Practitioners should be able to quickly tailor planning solutions to the needs of the least supported, most vulnerable individuals in a community. By pursuing planning exercises that consider life at the individual level, the profession can be more mindful of those who exist at the intersection of multiple identities and how planning solutions might impact them. This can humanize the individuals within a community instead of assuming the experiences of population groups are homogenous, resulting in more dynamic planning with more equitable results.
7. The future of work and workplaces will impact how we use urban space. During the COVID-19 lockdown in the spring of 2020, more than 60 percent of the U.S. workforce was working from home, and many continue to do so. The pandemic has accelerated the digitalization of work. Meanwhile, companies are rethinking their office space needs and considering work-from-anywhere policies or hybrids that allow for smaller to no office space, which comes with significant cost savings. The shift from central business districts to a decentralized, work-from-anywhere approach could bring myriad opportunities to change how we use urban space for the better, if planners are ready.

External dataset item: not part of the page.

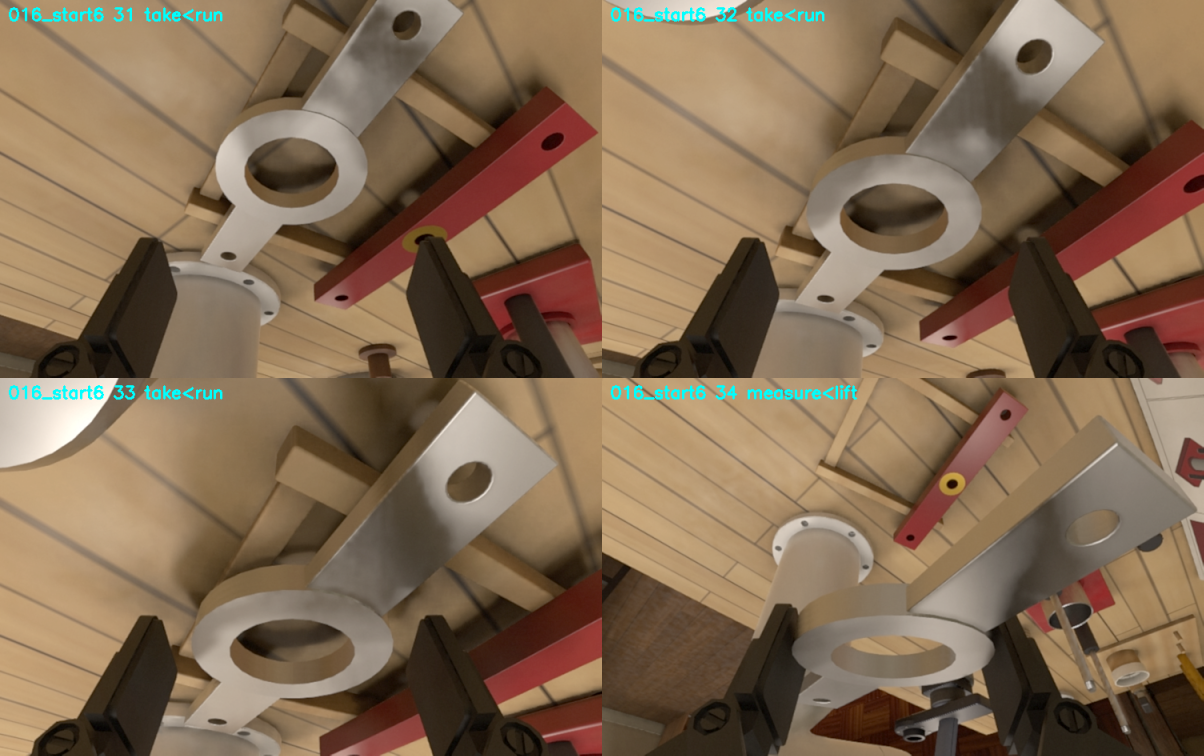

Previously residential-only neighborhoods will have to accommodate their remotely working residents, adding retail, restaurants and coffee shops, parks, and other amenities typically adjacent to offices. For workers who don’t have the space for an office at home or simply don’t want to stay home all day, neighborhood coworking spaces will be needed. Homogenous places will shift to mixed-use, walkable neighborhoods that allow the community to socialize and connect with one another.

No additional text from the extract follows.